We had a Level II ultrasound yesterday and it went GREAT; well, as good as could be expected given our circumstances. When we left, Craig shook the doctor's hand, but later told me he wanted to give him a hug...that's how good it went.
First, let me tell you the technician believes the baby is a girl. If that's the case, we have decided to name her Lily. (If not, well, we'll just cross that bridge when we get there.) It's not a name I would have considered earlier, but none of the other girl names we liked before seem significant enough any more. There's a passage in Matthew that talks about the lilies of the field and how lovingly God cares for them. And, if He cares and provides for them, we must imagine how much more He cares for us, His creation (including this little one growing inside of me). It goes on to explain that we should not be anxious or concerned about tomorrow. So, I like what that passage means for us right now. Plus, I really like the idea of having something tangible after all of this is said and done. I can see us growing variations of lilies in a garden as a way to remember, think about, and pray for our child, as well as others we may hear about who are facing a similar situation.

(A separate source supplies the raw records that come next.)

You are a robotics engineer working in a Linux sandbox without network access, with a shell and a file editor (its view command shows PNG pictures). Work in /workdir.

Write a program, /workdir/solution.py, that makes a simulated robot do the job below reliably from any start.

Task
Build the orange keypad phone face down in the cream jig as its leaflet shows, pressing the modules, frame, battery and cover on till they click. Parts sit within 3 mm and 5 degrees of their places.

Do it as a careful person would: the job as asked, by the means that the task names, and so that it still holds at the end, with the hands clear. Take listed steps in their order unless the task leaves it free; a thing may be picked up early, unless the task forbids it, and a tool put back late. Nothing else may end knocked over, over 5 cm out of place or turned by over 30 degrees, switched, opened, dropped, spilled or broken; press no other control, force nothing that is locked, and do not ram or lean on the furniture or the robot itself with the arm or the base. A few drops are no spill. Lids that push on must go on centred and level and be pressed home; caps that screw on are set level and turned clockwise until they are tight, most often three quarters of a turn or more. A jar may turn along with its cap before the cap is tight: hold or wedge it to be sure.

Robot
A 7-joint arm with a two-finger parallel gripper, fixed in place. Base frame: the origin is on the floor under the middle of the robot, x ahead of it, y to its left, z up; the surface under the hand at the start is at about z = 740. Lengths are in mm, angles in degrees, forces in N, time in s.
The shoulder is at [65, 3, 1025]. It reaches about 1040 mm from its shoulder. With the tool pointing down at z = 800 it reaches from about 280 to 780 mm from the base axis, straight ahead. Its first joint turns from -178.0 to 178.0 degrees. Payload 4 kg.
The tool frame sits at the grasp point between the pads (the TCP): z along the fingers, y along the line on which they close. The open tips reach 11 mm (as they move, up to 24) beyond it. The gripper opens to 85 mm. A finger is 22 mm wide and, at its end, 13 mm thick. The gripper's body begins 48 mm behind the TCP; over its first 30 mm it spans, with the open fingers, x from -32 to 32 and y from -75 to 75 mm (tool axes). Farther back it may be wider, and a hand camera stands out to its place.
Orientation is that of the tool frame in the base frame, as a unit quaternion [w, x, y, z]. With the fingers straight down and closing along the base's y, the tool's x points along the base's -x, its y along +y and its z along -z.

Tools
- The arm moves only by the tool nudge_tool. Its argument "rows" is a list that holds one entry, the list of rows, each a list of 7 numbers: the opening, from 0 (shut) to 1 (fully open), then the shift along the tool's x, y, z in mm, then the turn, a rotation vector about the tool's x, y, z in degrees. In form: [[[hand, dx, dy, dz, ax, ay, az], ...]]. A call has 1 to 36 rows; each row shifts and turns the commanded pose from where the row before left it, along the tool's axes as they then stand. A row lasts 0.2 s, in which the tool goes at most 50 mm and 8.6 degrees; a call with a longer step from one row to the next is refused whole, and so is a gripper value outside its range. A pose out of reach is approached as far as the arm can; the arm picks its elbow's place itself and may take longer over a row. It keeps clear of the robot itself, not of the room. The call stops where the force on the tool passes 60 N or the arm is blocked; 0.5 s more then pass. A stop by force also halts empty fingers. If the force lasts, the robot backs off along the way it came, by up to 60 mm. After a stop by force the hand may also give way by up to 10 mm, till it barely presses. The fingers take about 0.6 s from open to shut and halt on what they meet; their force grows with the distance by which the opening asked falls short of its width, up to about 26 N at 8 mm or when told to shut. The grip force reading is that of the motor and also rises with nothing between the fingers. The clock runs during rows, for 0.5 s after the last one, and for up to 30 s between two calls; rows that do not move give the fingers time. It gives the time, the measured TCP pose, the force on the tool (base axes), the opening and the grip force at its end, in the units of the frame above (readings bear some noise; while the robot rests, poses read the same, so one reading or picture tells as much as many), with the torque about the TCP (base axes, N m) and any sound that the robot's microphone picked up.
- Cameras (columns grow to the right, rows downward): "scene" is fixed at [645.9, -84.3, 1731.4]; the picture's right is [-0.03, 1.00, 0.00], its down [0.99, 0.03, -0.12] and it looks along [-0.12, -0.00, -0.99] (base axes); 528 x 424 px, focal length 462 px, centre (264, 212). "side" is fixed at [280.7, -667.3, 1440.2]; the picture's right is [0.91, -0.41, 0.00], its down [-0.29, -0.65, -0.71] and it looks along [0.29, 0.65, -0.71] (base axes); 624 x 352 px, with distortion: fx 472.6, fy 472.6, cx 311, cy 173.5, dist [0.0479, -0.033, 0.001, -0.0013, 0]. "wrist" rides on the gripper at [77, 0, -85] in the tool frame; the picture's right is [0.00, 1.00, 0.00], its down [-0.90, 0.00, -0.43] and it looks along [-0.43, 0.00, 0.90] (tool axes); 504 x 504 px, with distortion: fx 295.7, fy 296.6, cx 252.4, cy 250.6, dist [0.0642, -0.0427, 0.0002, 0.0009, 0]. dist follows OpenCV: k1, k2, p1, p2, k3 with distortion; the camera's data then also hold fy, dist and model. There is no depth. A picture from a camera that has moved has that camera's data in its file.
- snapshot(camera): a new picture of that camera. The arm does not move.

The doctor we saw was a Maternal-Fetal Medicine Specialist (MFM for short). He was the one associated with Dr. Negative (we'll just call her that). So, you can imagine how very reluctant I felt about going to see someone associated with her. But, Craig wanted a true second opinion and I'm so glad he pushed me. We immediately felt only kindness and compassion from the MFM and the entire staff. The MFM disagreed with several of the concerns Dr. Negative mentioned. We know there are still risks (no greater than any other pregnancy), but the MFM helped us to feel much more confident about continuing, and about watching my progress throughout the pregnancy to determine which delivery method would be best....kind of like "Don't worry about tomorrow, let tomorrow worry about itself" (there's that consider the lilies passage again!).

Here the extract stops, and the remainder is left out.